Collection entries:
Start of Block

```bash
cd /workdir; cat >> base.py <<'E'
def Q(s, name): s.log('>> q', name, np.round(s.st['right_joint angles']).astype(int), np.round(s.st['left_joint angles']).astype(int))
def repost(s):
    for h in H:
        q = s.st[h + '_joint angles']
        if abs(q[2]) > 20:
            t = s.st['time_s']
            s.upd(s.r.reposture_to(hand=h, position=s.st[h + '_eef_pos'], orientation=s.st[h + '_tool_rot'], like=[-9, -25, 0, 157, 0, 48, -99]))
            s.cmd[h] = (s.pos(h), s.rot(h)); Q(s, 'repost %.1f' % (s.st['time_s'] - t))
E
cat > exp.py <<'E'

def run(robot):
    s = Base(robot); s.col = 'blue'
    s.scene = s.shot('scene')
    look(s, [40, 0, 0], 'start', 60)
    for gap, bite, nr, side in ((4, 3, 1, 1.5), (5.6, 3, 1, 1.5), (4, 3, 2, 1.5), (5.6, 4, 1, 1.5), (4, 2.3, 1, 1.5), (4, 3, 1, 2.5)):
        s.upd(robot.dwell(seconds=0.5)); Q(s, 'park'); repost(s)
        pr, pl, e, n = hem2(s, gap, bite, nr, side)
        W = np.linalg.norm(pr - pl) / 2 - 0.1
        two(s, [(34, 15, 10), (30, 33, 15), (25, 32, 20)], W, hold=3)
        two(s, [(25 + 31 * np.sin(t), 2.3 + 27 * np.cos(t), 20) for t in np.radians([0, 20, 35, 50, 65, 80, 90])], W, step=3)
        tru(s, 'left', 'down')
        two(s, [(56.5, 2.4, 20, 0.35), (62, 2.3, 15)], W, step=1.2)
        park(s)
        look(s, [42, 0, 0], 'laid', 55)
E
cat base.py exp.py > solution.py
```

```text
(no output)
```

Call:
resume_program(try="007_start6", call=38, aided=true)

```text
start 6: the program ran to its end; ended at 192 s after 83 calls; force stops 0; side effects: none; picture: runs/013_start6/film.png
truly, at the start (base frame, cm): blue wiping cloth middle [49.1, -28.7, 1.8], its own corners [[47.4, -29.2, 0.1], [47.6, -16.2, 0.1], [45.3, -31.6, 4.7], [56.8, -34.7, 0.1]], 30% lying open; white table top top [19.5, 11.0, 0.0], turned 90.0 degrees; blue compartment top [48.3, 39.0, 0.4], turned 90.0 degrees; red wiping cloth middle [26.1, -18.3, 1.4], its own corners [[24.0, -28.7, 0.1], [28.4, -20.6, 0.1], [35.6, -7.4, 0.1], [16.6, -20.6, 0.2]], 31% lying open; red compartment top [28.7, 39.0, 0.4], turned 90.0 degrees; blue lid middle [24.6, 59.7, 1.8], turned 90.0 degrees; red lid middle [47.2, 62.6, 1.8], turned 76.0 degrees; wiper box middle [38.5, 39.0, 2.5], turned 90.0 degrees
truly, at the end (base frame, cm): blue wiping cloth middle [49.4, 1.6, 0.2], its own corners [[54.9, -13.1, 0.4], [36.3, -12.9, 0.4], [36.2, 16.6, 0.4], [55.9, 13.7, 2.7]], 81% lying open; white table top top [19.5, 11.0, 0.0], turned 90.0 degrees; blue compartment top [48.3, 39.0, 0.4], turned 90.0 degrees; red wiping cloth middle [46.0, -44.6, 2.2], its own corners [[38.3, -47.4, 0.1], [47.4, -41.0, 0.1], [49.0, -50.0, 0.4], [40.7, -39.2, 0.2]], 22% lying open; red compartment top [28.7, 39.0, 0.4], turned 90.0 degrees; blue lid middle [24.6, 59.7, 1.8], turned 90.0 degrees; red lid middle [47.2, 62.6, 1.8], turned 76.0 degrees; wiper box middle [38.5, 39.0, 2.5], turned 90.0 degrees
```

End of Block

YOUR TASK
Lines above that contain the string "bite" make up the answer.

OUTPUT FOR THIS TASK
    for gap, bite, nr, side in ((4, 3, 1, 1.5), (5.6, 3, 1, 1.5), (4, 3, 2, 1.5), (5.6, 4, 1, 1.5), (4, 2.3, 1, 1.5), (4, 3, 1, 2.5)):
        pr, pl, e, n = hem2(s, gap, bite, nr, side)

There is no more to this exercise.